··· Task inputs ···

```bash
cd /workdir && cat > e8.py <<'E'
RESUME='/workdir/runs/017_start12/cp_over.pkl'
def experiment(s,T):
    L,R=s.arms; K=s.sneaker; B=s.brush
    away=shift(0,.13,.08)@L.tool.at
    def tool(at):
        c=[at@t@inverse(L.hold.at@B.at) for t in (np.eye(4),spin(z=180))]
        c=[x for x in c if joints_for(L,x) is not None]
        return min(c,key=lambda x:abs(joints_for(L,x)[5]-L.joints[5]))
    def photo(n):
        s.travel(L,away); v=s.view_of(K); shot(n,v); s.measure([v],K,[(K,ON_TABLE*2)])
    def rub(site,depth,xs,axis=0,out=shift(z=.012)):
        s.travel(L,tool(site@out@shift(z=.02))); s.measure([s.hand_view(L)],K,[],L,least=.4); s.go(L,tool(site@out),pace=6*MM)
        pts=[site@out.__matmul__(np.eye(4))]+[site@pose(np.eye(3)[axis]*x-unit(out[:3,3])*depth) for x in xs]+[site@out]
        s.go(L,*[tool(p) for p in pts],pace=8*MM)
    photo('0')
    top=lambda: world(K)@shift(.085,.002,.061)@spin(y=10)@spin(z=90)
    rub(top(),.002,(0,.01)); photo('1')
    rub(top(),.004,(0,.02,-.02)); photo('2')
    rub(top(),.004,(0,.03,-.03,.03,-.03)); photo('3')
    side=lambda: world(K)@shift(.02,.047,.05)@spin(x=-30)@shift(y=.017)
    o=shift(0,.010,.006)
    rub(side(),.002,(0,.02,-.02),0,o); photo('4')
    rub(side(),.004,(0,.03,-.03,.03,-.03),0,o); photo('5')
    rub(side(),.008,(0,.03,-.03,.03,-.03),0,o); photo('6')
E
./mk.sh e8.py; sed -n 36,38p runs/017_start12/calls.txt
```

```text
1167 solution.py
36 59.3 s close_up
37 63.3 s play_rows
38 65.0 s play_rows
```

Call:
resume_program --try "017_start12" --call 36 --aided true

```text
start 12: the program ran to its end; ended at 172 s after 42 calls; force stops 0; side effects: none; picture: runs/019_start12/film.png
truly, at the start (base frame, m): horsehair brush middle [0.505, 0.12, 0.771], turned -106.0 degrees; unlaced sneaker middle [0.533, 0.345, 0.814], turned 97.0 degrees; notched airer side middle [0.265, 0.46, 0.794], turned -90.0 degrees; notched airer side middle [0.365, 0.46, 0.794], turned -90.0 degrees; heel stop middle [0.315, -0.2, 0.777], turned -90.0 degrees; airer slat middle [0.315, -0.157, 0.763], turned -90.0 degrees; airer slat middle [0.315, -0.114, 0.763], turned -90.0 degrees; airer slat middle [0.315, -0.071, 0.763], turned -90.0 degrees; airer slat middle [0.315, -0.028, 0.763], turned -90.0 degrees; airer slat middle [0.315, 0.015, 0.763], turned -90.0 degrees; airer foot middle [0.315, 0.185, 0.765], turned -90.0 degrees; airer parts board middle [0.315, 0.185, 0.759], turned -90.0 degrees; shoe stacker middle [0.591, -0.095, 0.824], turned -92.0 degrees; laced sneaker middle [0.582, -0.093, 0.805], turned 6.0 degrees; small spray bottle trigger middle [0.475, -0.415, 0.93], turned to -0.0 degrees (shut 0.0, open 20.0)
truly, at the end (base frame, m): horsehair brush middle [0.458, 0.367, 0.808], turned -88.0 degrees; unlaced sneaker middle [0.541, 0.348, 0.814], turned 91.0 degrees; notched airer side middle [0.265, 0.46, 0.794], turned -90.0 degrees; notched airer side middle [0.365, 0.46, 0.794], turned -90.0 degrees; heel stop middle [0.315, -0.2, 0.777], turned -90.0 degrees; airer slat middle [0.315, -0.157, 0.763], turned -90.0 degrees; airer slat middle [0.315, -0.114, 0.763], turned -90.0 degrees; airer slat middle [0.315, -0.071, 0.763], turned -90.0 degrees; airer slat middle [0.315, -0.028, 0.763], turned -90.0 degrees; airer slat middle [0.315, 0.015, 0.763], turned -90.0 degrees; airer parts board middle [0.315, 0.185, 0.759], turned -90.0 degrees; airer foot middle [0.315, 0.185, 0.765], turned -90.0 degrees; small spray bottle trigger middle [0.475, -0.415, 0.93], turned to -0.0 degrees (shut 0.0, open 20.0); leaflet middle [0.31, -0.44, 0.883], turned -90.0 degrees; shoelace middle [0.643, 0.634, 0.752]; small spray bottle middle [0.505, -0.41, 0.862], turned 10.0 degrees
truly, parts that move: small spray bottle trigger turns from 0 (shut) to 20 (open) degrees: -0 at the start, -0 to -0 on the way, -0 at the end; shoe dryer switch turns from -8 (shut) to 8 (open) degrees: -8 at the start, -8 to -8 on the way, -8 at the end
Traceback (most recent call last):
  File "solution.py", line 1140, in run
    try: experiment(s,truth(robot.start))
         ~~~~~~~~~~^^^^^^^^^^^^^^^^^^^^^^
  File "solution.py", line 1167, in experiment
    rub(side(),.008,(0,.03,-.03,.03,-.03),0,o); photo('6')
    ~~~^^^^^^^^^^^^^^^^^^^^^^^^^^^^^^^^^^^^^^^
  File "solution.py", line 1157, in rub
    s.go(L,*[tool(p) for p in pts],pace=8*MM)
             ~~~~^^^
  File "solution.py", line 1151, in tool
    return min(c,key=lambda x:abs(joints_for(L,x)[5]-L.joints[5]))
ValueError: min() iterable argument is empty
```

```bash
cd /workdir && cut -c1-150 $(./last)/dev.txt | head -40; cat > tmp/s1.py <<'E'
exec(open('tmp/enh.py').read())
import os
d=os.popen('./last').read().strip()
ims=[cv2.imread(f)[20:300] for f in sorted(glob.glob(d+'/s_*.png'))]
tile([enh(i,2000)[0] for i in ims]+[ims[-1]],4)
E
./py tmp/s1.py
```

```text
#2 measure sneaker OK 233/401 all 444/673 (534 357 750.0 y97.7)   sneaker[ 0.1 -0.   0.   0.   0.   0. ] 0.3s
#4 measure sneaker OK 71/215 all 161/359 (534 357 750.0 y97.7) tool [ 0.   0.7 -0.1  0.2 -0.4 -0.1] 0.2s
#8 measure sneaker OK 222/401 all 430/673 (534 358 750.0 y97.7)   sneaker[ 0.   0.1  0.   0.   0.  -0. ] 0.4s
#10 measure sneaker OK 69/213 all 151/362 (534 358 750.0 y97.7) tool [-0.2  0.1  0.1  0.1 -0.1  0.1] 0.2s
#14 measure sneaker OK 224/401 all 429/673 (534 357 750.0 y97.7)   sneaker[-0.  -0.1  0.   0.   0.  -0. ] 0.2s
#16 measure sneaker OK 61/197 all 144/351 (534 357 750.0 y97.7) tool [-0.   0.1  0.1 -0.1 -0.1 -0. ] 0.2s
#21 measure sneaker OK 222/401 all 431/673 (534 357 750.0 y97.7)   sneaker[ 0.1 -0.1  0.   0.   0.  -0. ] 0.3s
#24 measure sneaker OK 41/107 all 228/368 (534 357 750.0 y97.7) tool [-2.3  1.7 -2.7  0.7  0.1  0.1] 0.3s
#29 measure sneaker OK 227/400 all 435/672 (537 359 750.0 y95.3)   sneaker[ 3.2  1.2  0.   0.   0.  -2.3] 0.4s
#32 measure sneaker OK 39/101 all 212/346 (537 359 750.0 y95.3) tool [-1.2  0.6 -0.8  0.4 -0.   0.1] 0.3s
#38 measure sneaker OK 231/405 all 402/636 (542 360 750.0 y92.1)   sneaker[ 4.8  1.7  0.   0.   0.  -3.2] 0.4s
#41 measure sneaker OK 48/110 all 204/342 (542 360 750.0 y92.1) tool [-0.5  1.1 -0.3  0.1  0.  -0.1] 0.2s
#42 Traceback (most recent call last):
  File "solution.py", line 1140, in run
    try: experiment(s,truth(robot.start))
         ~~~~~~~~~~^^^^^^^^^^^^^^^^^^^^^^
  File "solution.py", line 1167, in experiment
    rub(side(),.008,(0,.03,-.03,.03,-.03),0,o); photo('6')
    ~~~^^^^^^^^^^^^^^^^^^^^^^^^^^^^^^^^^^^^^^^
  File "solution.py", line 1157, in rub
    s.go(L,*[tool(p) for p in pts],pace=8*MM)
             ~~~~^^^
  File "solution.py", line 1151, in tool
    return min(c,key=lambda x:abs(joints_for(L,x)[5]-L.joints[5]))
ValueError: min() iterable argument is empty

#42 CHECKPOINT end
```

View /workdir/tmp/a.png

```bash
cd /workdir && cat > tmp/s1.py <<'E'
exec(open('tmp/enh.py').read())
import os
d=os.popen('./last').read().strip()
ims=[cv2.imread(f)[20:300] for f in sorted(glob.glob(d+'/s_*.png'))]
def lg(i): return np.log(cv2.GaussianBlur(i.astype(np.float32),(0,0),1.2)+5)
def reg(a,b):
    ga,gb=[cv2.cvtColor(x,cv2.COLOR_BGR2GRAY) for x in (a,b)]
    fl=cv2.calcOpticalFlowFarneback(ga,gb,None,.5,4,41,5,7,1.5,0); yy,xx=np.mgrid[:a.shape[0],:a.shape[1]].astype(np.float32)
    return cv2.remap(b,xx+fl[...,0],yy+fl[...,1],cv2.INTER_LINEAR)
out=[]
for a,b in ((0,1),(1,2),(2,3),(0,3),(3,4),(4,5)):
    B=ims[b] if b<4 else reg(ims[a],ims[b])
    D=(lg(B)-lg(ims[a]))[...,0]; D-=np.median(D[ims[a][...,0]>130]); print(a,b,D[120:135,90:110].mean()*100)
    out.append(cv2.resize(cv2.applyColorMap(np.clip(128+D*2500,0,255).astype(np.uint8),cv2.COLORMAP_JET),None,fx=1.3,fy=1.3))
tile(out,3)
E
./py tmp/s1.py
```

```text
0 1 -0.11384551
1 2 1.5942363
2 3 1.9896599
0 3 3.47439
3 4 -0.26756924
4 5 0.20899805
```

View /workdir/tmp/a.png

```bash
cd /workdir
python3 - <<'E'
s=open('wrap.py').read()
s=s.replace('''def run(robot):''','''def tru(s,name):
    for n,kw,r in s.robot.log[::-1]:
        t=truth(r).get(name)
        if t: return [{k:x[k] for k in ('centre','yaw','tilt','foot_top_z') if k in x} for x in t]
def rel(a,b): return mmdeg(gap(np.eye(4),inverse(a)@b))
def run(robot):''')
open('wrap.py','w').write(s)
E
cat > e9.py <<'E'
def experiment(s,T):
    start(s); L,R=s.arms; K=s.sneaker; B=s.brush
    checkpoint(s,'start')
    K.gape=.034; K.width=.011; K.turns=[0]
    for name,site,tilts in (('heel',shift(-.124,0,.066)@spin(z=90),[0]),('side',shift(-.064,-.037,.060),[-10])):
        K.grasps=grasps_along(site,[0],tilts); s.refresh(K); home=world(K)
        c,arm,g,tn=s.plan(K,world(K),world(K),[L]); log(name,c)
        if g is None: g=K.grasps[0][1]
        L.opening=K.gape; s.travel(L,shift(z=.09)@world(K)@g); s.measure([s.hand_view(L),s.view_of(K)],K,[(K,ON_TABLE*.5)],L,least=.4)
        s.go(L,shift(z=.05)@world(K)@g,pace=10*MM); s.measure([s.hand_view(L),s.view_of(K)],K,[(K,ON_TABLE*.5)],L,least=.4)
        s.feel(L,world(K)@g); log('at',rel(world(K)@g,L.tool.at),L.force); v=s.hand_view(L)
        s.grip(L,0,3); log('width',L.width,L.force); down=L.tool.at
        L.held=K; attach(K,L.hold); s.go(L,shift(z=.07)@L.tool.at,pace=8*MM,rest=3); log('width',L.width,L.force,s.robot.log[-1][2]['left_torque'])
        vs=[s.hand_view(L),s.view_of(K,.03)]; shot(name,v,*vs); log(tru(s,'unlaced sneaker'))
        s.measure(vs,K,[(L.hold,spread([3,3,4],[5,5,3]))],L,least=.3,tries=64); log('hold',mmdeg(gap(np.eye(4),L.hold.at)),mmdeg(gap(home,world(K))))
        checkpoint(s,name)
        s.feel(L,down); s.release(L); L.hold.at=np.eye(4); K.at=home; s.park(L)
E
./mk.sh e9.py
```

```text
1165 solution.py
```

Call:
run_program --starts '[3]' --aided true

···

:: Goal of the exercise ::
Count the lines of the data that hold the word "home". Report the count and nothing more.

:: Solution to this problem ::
3